Во дворе встретил Петю Гордеева, как всегда сильно нетрезвого, с неизменным ягдташем через плечо. Петя доброжелательно улыбнулся мне, помахал рукой и, не без затруднений обойдя меня (он так долго примеривался, с какой стороны это лучше сделать, что мне даже пришлось остановиться), скрылся в собственном доме. На мгновение я вдруг позавидовал ему. Живет в самом центре егорьевских интриг и тайн и, насколько я знаю, умудрился ни в чем не замараться, никого не предать. И способ для того выбрал наипростейший, надежный, без всяких изысков. Любит, любим, свои радости и горести несет не без достоинства даже, никого ни в чем не виня. Писем Софи Домогатской наверняка не пишет. «Предстанет перед Господом пьяненький, но чистый», – мысленно сострил я.

До сумерек так и посмеивался в усы и радовался собственной ловкости и смыслености.

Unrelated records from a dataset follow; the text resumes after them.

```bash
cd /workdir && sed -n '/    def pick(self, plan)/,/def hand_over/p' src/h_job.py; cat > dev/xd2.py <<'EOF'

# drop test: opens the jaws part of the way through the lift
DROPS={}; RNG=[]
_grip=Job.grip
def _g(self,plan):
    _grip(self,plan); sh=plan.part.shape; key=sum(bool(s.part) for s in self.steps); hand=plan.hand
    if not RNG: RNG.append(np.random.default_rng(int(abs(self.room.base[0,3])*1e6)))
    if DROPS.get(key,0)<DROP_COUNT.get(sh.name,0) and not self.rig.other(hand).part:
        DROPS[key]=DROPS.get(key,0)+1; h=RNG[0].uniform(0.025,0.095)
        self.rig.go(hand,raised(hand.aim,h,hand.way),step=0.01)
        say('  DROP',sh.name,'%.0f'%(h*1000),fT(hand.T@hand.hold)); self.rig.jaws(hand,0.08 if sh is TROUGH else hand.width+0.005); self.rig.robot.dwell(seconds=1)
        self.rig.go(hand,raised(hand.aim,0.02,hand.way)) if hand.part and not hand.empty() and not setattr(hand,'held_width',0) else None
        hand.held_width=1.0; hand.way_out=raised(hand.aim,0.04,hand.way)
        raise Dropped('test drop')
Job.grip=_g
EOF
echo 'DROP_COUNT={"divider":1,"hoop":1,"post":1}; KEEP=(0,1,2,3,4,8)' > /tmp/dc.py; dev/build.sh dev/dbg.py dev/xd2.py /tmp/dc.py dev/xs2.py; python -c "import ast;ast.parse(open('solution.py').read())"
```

Когда небо чуть зазеленело, раздался стук в дверь. Открыл и никого не увидел. Опустил глаза и только тогда разглядел Зайчонка. Осмотрелся кругом, но старших брата и сестры не было видно. Девочка между тем протянула мне обрывок бумаги и убежала.

Уже в комнате, надев очки, с трудом прочел корявые, наползающие друг на друга буквы: «ИЗМАИЛ ЕЖАЙ НА РАЗБИТОЕ СЕРЦЕ ДО РАЗВИЛКИ ПАТОМ НАПРАВА ГДЕ ТРИ СОСНЫ ИЗ АДНАВО КОРНЯ ИДИ В ЛЕС ВСЁ УВИДИШ».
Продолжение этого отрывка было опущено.